I think you are under-estimating what you are trying to achieve (as 
least as far as I can follow the discussions so far).

If 'all' you were trying to do was to turn on one of the two or three 
pre-recorded, pre-packaged, pre-composed optional tracks within an Ogg 
or mp4 container, then I'd say: fine, this is a local media issue that 
can be handled within the context of a single <video> or <audio> 
element. But this is NOT what you are doing: you are referencing 
external text files (srt, smilText, DFXP, whatever) -- these need to be 
composed temporally and spatially with the content in the video or audio 
object. Once you head down this path, you are no longer looking at local 
manipulations WITHIN a media object, but activating objects from 
multiple sources.

This is why I really believe that you need to look at a more scalable 
solution to this problem -- not because I want to impose SMIL on you, 
but because you are imposing temporal and spatial problems on yourself 
in the context of composing separate media objects.

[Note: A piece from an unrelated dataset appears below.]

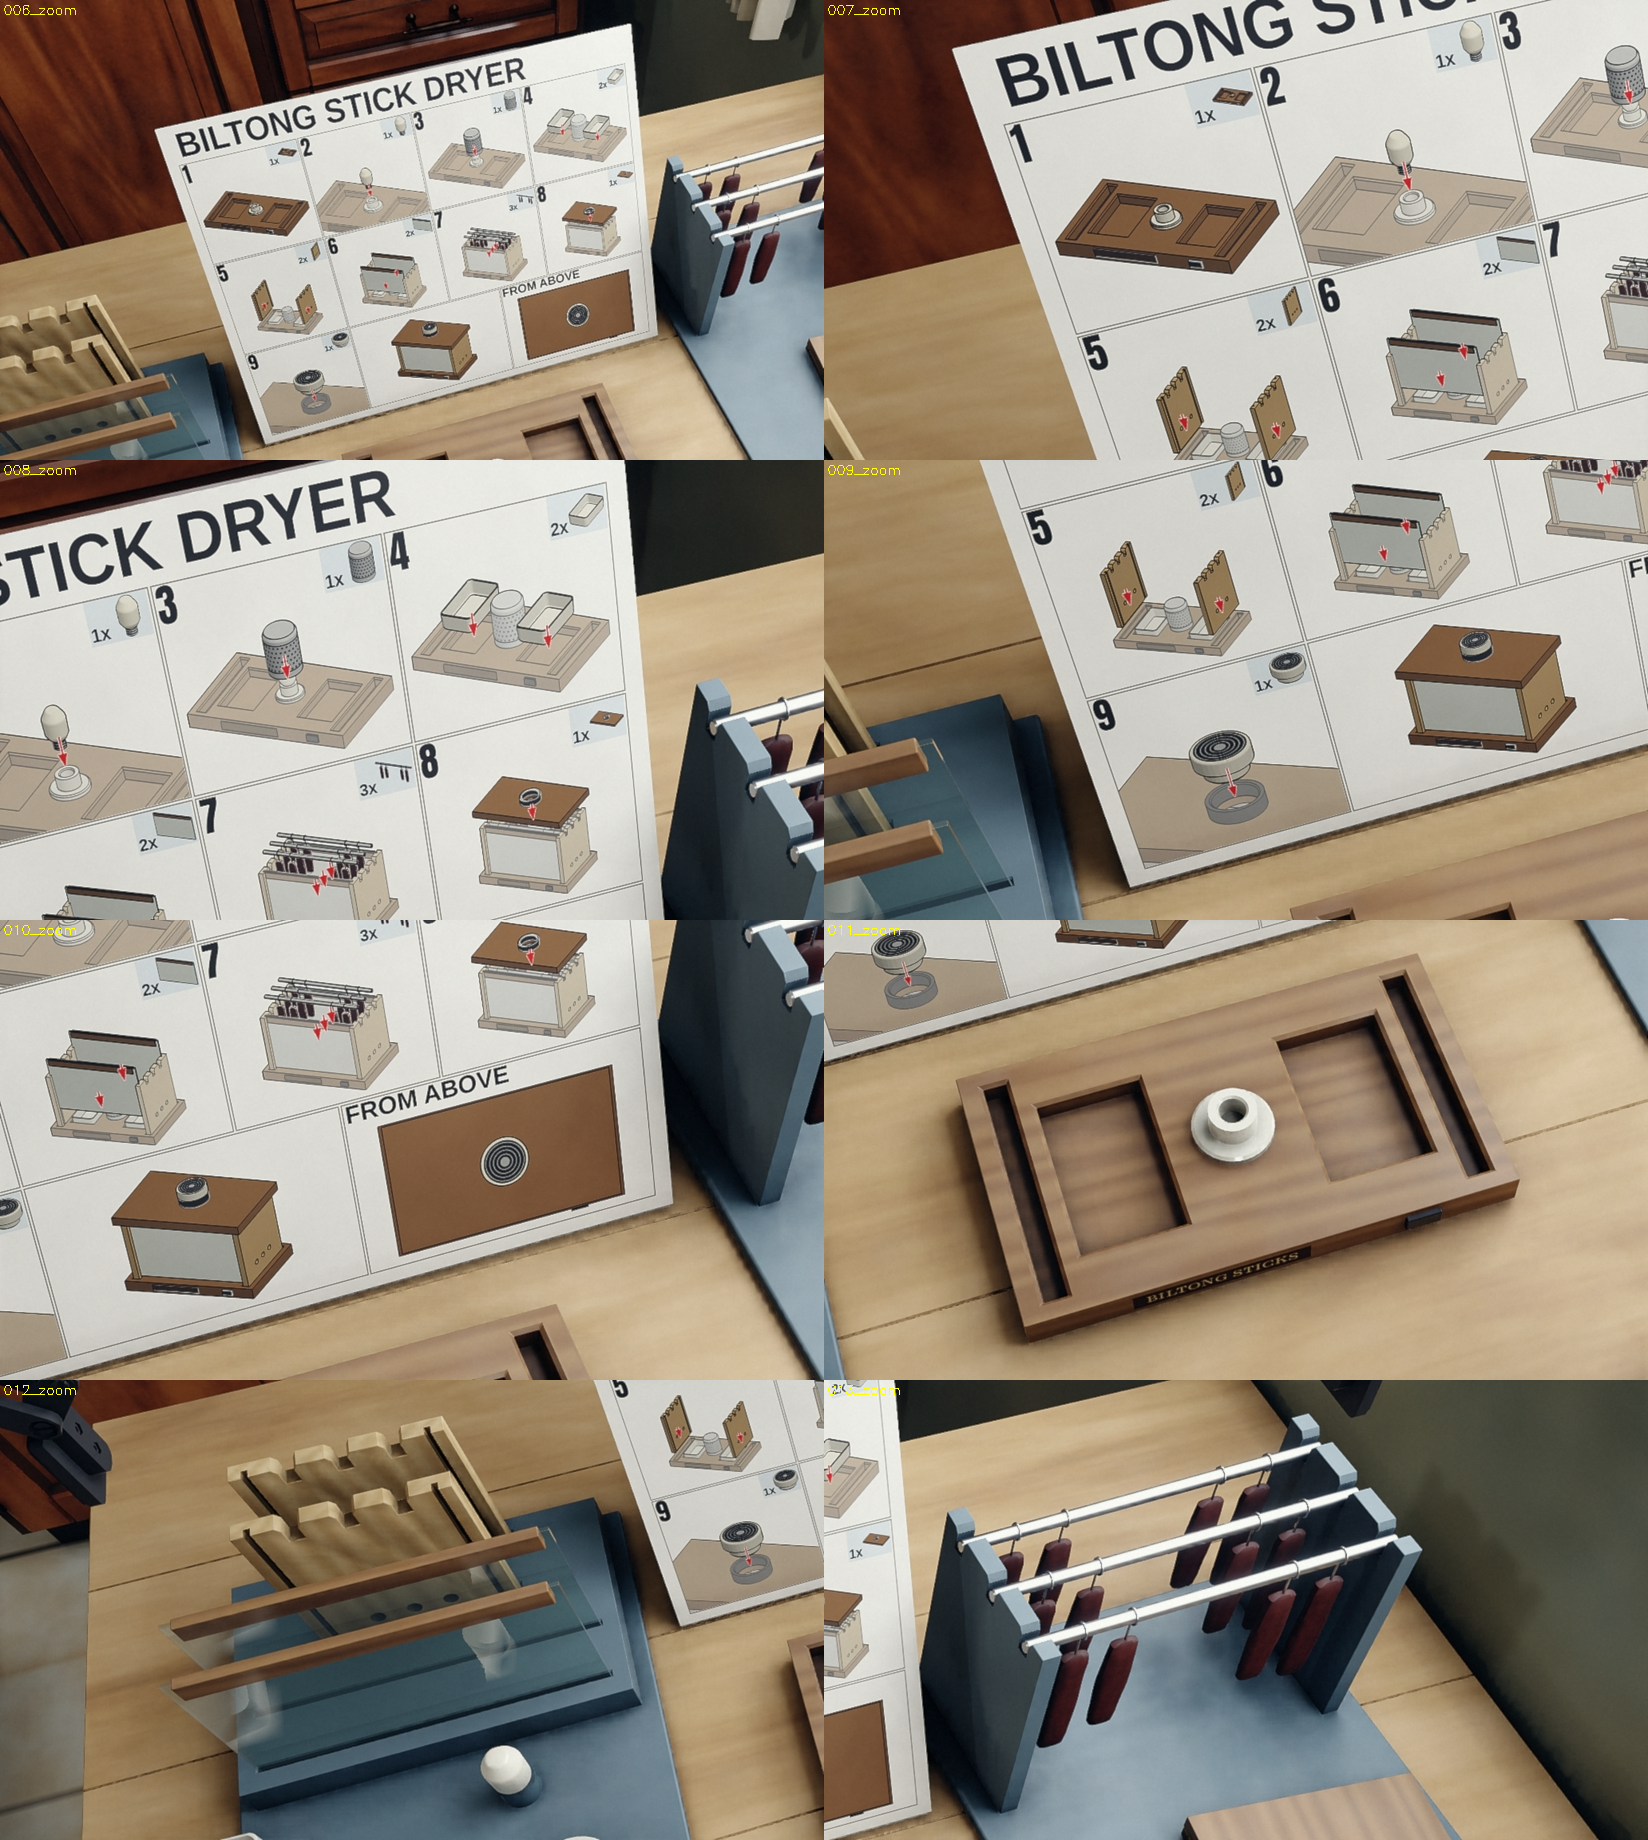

As an aside: One of the benefits of this approach is that it means that 
you get broader selectivity for free on other objects -- this increases 
accessibility options at no extra cost. (Note that whether you view the 
controlling syntax in declarative or scripted terms is an orthogonal 
concern.)

Perhaps I'm missing something key; if so, let me know.

-d.

(I'm off-site today and tomorrow, but I'll try to monitor the list.)